The generation process follows a defined flow:
- The transformer outputs logits (raw prediction scores) across the entire vocabulary.
- Top-K Filtering: The tokens are sorted by logit value, and only the top K most likely tokens are retained, restricting the pool of potential candidates.
- Temperature Scaling: A temperature value T is applied to the logits of these retained K tokens. A higher temperature (up to 2.0) flattens the probability distribution, increasing the likelihood of selecting less probable tokens and resulting in greater variability; a lower temperature (down to 0.0) sharpens the distribution, leading to more deterministic and focused output.
- The probabilities are renormalized to sum to 1.0.
- The final token is sampled from this restricted, scaled distribution.

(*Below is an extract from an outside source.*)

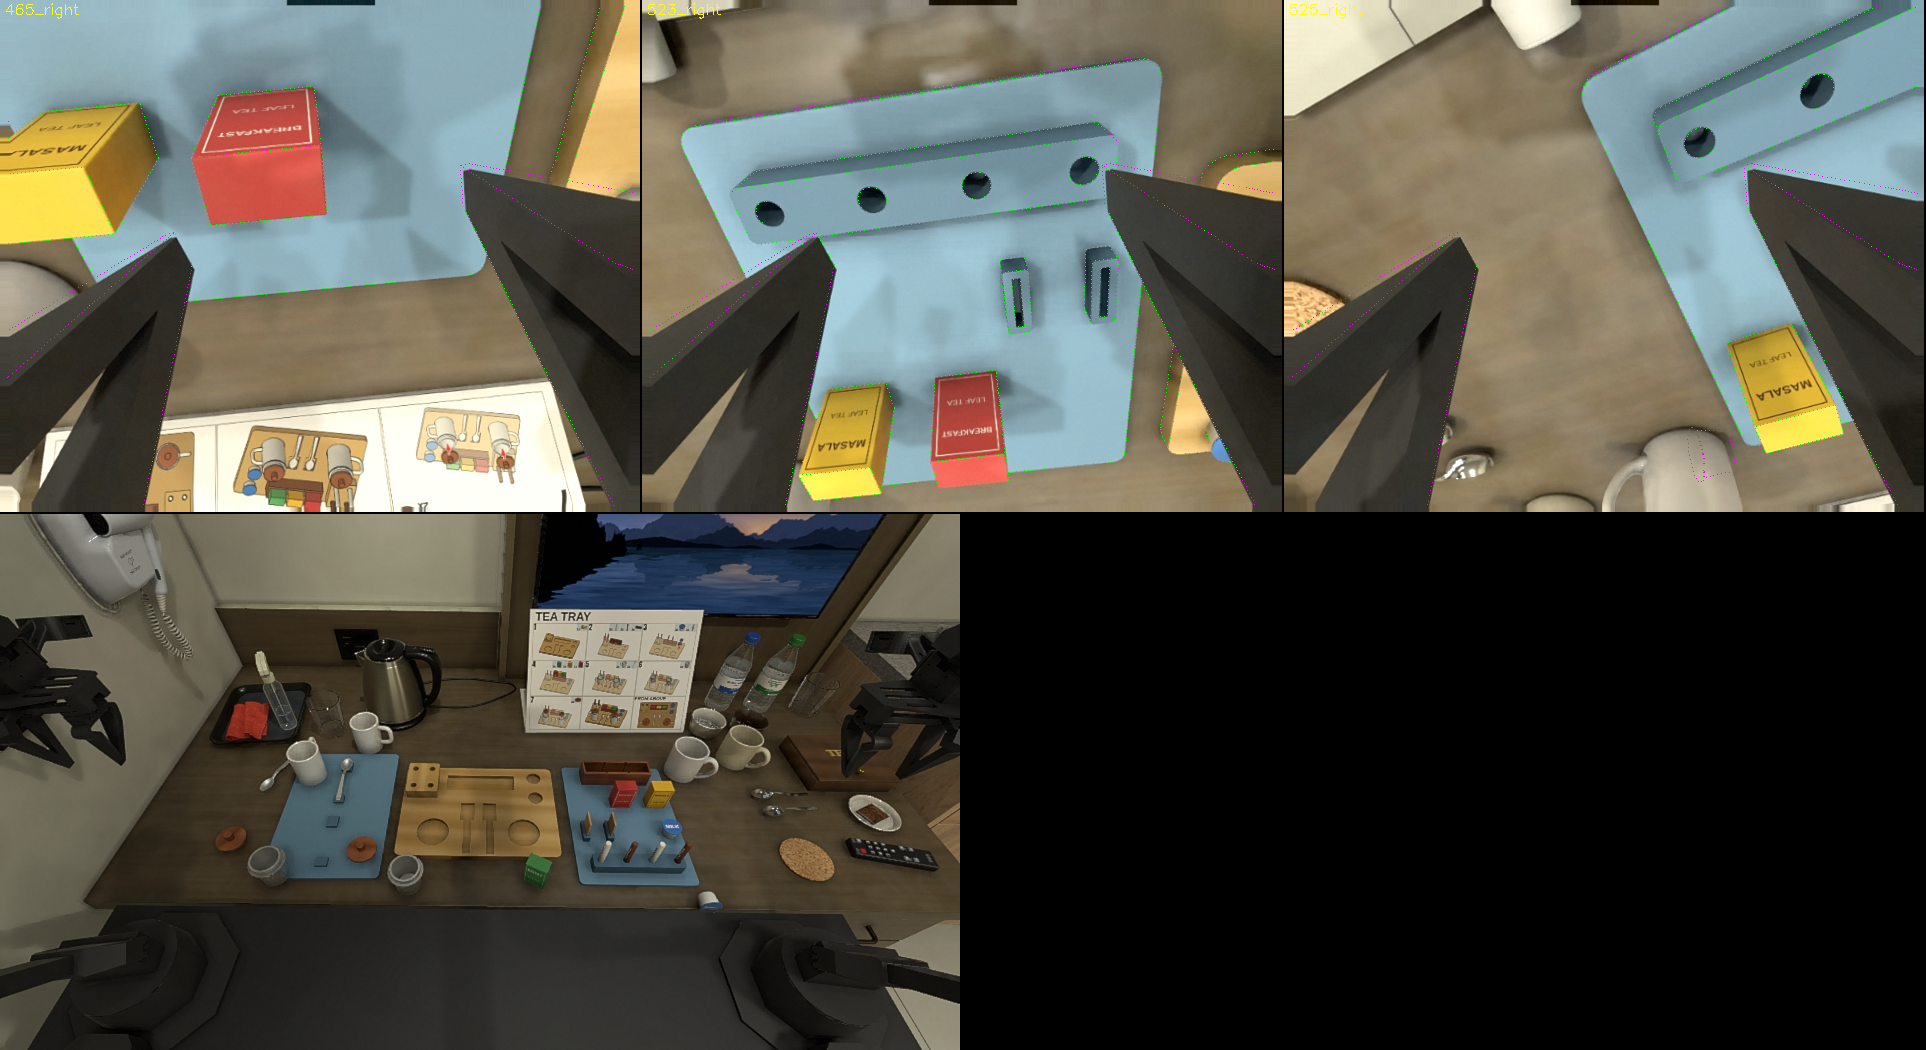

The integration of an optimized KV cache architecture and standardized sampling strategies demonstrates a commitment to designing not just a research model, but a complete blueprint for deploying an efficient, low-latency, real-time LLM service.
Conclusion
The nanochat project successfully delivers a complete, deployable LLM solution optimized for minimal compute constraints. It achieved its goal of creating “the best ChatGPT $100 can buy” by demonstrating profound efficiency across every stage of the pipeline: utilizing high-performance Rust for tokenization, adopting a strategic hybrid optimization approach (Muon + AdamW) with ZeRO-2 for memory efficiency, and implementing low-latency inference mechanics like the 6D KV cache. The project serves as a comprehensive, end-to-end blueprint for contemporary LLM development, illustrating how transformers, tokenization, and fine-tuning must interact cohesively to form a functional, real-world system.